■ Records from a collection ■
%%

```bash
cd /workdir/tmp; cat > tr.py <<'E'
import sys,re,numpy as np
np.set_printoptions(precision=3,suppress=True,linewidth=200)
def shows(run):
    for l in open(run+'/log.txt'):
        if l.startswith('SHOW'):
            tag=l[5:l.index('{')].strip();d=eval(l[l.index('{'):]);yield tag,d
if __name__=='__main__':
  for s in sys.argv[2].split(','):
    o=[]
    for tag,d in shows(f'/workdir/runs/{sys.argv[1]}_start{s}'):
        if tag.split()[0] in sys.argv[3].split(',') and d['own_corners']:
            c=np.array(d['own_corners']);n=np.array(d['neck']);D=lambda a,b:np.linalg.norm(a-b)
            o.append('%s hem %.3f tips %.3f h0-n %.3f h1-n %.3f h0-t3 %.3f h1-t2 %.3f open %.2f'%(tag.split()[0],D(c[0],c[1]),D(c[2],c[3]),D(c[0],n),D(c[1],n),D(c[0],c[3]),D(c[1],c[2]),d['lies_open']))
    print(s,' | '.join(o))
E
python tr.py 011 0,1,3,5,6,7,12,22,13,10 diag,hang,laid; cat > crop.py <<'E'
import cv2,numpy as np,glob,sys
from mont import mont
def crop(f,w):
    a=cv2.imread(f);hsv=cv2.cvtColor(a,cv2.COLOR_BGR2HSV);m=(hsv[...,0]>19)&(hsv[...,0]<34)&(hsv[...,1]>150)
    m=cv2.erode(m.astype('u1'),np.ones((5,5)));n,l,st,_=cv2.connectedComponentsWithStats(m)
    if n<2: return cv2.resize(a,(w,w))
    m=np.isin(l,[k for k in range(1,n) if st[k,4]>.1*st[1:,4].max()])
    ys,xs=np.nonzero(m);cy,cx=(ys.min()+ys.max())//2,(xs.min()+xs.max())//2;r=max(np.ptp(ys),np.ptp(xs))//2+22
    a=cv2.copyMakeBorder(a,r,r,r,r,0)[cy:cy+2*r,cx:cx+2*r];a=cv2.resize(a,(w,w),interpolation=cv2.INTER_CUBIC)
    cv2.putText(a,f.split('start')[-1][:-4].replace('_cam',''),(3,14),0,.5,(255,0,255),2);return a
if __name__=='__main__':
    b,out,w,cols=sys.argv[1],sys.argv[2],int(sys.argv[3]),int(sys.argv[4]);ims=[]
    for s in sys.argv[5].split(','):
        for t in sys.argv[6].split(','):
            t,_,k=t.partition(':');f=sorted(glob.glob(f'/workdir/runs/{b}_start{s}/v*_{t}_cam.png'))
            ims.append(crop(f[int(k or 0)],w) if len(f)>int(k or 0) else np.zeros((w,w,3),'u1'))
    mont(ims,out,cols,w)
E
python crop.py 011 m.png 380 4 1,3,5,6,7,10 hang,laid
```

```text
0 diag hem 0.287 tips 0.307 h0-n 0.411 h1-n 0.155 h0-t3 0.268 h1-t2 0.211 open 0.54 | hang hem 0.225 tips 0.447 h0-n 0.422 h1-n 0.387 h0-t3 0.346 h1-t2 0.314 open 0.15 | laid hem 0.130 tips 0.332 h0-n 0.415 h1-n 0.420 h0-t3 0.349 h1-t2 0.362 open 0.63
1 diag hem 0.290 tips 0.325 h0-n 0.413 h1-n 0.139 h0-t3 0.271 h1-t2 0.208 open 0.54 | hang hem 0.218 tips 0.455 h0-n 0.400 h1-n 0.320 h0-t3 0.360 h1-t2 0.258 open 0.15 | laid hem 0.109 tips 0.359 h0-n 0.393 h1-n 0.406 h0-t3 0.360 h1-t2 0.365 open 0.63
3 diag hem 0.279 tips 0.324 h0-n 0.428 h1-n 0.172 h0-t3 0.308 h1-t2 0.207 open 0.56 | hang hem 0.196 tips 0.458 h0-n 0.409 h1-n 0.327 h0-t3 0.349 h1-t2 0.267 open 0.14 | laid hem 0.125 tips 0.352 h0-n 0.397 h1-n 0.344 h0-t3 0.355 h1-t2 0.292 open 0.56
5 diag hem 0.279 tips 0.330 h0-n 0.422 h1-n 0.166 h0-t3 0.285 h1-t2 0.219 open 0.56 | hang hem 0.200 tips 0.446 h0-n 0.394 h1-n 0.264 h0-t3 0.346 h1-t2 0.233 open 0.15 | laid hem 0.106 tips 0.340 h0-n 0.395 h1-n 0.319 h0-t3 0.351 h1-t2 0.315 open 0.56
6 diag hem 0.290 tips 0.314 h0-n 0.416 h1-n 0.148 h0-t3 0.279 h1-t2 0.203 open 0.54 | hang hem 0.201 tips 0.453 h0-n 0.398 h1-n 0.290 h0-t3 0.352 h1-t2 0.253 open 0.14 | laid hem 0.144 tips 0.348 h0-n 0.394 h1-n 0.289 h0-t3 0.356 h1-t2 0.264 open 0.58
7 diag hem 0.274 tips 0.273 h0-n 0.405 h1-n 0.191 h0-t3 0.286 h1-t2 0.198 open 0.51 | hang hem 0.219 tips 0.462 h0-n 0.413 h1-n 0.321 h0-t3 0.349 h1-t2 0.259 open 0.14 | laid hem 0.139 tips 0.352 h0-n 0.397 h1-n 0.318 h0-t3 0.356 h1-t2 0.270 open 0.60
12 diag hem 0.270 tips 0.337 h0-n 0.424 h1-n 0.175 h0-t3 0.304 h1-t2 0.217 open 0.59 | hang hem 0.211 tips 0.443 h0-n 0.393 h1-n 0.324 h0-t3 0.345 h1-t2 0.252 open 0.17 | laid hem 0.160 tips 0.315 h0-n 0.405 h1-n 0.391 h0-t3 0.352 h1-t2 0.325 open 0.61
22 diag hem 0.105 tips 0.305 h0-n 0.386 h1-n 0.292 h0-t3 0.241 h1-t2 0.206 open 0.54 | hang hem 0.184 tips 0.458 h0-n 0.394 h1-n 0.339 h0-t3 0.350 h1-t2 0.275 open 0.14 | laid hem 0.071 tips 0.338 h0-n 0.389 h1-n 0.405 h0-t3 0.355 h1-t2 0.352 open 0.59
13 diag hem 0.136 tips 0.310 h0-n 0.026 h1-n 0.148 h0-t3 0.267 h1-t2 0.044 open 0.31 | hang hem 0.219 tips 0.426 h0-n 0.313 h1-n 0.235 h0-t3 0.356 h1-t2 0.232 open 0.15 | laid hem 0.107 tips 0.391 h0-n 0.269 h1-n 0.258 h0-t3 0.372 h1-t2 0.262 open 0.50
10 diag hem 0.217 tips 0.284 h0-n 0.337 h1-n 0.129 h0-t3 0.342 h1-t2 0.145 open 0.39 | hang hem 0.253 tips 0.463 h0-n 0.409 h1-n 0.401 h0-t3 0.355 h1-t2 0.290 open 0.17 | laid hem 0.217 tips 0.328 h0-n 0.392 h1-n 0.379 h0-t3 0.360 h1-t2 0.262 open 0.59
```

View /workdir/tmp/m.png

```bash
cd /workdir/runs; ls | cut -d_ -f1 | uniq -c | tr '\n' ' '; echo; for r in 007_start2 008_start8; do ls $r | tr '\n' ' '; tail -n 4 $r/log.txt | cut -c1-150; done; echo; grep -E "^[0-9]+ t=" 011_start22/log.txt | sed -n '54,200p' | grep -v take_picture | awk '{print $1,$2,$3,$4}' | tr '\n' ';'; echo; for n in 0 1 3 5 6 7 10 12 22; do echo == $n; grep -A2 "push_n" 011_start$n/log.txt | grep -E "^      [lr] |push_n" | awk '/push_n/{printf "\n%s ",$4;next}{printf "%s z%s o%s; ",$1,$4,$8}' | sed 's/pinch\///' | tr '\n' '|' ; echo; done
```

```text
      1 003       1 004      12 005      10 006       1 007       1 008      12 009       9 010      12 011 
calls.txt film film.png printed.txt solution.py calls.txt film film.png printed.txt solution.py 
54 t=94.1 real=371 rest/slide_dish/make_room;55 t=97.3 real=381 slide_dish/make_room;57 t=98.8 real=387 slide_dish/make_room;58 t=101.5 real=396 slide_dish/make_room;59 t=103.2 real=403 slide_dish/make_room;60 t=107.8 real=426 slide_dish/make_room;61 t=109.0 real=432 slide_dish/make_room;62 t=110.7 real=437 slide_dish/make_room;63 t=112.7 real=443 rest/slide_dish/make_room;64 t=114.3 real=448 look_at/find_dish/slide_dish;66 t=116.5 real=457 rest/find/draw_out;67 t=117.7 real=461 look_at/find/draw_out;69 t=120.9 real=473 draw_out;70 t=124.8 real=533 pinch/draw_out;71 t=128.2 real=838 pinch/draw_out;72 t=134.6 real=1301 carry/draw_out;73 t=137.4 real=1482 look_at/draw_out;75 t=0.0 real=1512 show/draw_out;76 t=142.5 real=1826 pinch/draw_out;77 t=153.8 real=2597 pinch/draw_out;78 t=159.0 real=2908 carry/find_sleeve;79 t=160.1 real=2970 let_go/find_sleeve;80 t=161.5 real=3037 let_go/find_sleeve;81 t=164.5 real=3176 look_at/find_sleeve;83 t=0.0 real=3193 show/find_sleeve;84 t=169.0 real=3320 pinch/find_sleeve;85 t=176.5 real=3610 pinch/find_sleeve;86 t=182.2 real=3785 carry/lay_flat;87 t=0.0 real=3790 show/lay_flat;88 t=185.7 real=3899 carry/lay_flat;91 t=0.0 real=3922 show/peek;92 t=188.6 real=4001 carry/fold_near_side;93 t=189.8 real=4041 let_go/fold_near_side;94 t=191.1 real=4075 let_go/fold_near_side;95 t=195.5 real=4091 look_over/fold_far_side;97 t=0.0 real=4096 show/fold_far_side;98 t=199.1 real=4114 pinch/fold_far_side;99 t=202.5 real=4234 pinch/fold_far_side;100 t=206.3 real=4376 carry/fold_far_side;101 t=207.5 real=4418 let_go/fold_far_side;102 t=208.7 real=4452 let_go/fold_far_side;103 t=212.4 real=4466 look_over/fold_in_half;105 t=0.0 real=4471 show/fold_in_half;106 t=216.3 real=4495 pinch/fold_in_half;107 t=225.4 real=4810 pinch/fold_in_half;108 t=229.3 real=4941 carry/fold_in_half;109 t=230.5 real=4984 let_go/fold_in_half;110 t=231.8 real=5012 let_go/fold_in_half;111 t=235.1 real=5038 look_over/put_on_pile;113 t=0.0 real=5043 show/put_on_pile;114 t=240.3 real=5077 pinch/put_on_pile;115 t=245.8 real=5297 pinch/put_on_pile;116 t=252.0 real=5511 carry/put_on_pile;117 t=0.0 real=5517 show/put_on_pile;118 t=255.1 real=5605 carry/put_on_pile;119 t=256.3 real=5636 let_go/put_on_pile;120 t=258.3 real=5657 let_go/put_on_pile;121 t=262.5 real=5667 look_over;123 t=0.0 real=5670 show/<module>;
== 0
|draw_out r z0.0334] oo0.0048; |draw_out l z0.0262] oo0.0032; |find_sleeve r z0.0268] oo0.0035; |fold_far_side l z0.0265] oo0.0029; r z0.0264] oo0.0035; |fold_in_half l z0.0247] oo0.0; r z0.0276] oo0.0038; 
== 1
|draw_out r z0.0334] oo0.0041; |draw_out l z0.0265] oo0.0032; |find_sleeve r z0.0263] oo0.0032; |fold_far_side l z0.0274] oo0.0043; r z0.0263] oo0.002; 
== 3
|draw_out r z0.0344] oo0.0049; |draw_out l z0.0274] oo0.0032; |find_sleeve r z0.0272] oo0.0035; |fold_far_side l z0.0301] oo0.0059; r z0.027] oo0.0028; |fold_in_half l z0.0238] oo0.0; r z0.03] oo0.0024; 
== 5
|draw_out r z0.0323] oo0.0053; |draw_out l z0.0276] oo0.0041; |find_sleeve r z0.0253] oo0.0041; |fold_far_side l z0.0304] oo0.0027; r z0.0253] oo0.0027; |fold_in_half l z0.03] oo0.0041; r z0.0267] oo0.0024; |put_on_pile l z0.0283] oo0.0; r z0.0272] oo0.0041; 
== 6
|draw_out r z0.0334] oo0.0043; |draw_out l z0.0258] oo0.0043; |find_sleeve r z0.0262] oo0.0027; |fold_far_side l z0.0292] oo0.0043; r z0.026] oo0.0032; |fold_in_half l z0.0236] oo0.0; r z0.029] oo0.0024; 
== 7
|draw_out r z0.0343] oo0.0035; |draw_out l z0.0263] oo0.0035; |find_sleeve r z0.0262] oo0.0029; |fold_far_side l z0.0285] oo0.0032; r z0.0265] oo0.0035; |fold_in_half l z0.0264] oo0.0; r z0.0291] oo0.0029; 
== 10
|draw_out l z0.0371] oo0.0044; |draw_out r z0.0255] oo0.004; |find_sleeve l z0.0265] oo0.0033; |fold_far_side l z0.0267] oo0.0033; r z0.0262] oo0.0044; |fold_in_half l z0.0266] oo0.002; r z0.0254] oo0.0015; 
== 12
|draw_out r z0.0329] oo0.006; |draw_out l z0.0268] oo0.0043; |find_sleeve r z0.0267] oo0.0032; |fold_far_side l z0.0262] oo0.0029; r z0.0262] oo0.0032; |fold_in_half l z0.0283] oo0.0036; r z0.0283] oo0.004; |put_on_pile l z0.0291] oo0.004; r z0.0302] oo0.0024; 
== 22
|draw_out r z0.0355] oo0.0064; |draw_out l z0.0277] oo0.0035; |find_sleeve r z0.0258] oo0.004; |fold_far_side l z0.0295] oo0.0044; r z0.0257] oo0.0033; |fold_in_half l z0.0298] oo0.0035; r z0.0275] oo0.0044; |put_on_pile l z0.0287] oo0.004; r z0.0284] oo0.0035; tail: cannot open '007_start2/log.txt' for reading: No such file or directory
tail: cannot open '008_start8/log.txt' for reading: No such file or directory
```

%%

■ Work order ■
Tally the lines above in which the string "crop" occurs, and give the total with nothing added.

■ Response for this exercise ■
4